ネパールのいなかの旅の食事はいつも、豆のスープと野菜カレーの「ネパール定食」だ。野菜カレーの味付けはインド料理にくらべると香辛料が効いておらず、物足りない。いやになるほどヘルシーな食生活である。
ゴルカという町で泊まった宿の客は、私も含めて3組。商人風のネパール人と、ドイツ人の考古学者夫妻。ドイツ人夫妻の方は、ネパールの食事がよほどお気に召さないらしく、常に自炊をしている様子だった。
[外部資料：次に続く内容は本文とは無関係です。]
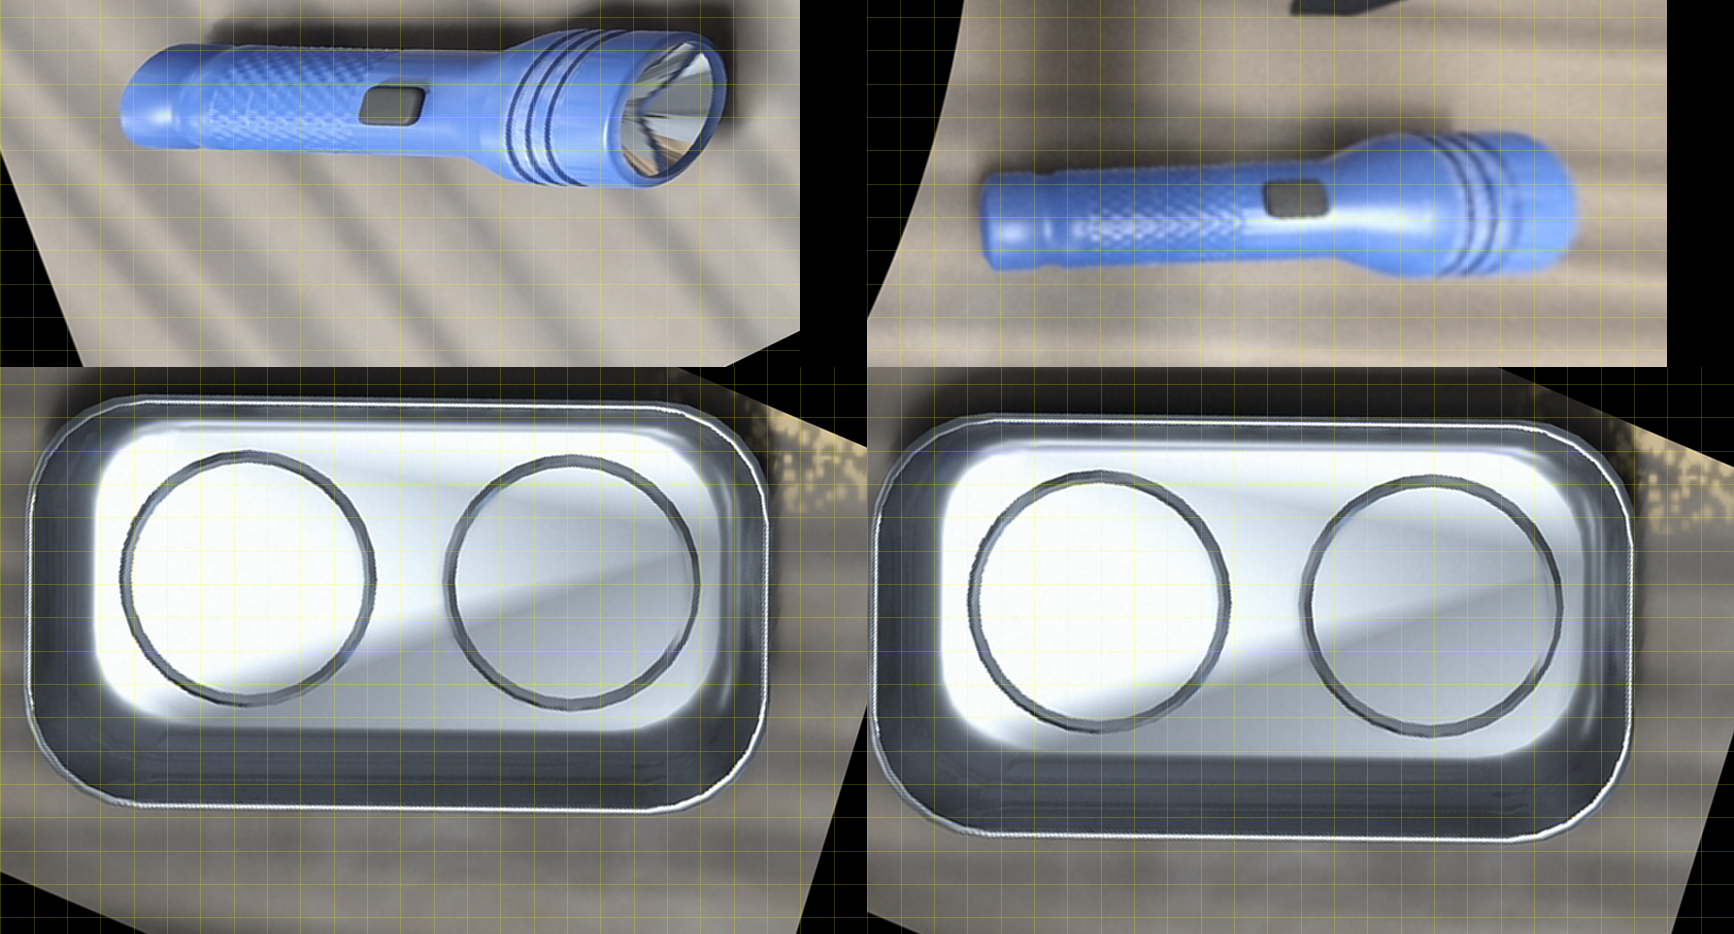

名ばかりだが「ホテル」を名乗るその宿には、これもまた名ばかりな「レストラン」がある。雰囲気と不釣り合いに立派なメニューは、英語とネパール語の両方で書かれている。メニューを見て食事を注文するのは久しぶりだ。ビールを1本頼み、ヤクのマークのたばこをふかしながら、料理を選ぶ。
普段はとりたてて肉を食べたいなどと思うことはないが、「ネパール定食」ばかりの生活を1週間も続けると、さすがに動物性タンパク質が欠乏してくる。今日は肉を食おう。決心は固い。
メニューを見ると、マトンカレーやチキンカレー、水牛のステーキなどがならんでおり、どれも一番高い方の値が付けられている。長らく肉を受け付けていない胃袋だから、マトンや水牛は遠慮して、チキンにする。たばこを1本吸い終わったところで、係を呼んだ。口には出さないものの「今日は肉を食うぞ、金ならあるからな、ガハハ。さっさと注文取りに来い!」という気分だ。
ところが、大船に乗ったつもりになって注文をすると、「Today No Chicken(原文ママ)」だという。なんということだ。せっかく一番高い方のメニューを頼んでやろうというのに...マトンも水牛も、今日は終わったと言われてしまった。
ふーん、そうか。今日は疲れている。疲れた体にいきなり肉はよろしくないということであろう。明日は用意できると言っていたし、今日はがまんしよう。そのかわりにビールをもう1本と、サモサをつまんでから、ネパール定食で食事を済ませた。
そして次の日。朝のうちだけだったが、マナスルの山影も拝むことができた。幸先のよいスタート。昼飯は相変わらずネパール定食だったが、今日は肉を食える日だ。人間将来に希望があれば、がまんもできるというものである。ネパール定食をいつもよりおいしくいただけた。
夕方、宿のレストランに入る。レストランの従業員とも顔なじみになったので、とりとめのない話をしながらビールを1本やる。よく冷えていてうまい。あっという間に1本目は空になった。勧められるままに、2本目を注文する。彼の言うところでは、今日はチョプシー(固ヤキソバ)を用意できるという。「去年泊まった日本人はこれが気に入っていたぞ」などと言いながら、しきりに勧めてくる。たしかに、酒のつまみには非常に魅力的な一品である。
しかしである。私は昨日から「肉を食う」という決心を固くしており、いかなる誘惑をも排除して肉を食わなければならない状況にある。注文を決めかねていると、さっきの従業員は厨房に入っていってしまった。
「よもや、先走った考えを起こしたのではあるまいな、おぬし...」ひょっとすると、すでにチョプシーの調理に取りかかるよう指示してしまったかもしれない。お酒もだいぶん回ってきており、私の想像力は頂点に達していた。厨房をのぞき込む。おやおや、なぜか気まずい表情だ。厨房をのぞき込むことはネパールの社会規範に反することだとでもいうわけか?「チキンカレーを頼みたいんだが...」。
「Today No Chicken(またもや原文ママ)」。この宿はどうしても肉を食わせない気らしい。「もしや私の財布の中身が疑われているのでは」とも思ったが、尋常ではないビールの勘定は軽くチキンカレーの値段を超えている。仕方がないので、すでに材料の野菜が切りそろえられていたチョプシーを注文する。
出されたチョプシーは「山盛り」だった。日本の中華料理屋で注文する固ヤキソバの、ゆうに2皿分くらいはある。こいつと格闘していたら、3本目のビールはすっかりすすまなくなった。残してしまったビールはレストランの人にお裾分けすることにした。
残り物のビールを一気に飲み干した彼のことを、今でもときどき思い出す。悪いことをしてしまったのかもしれない。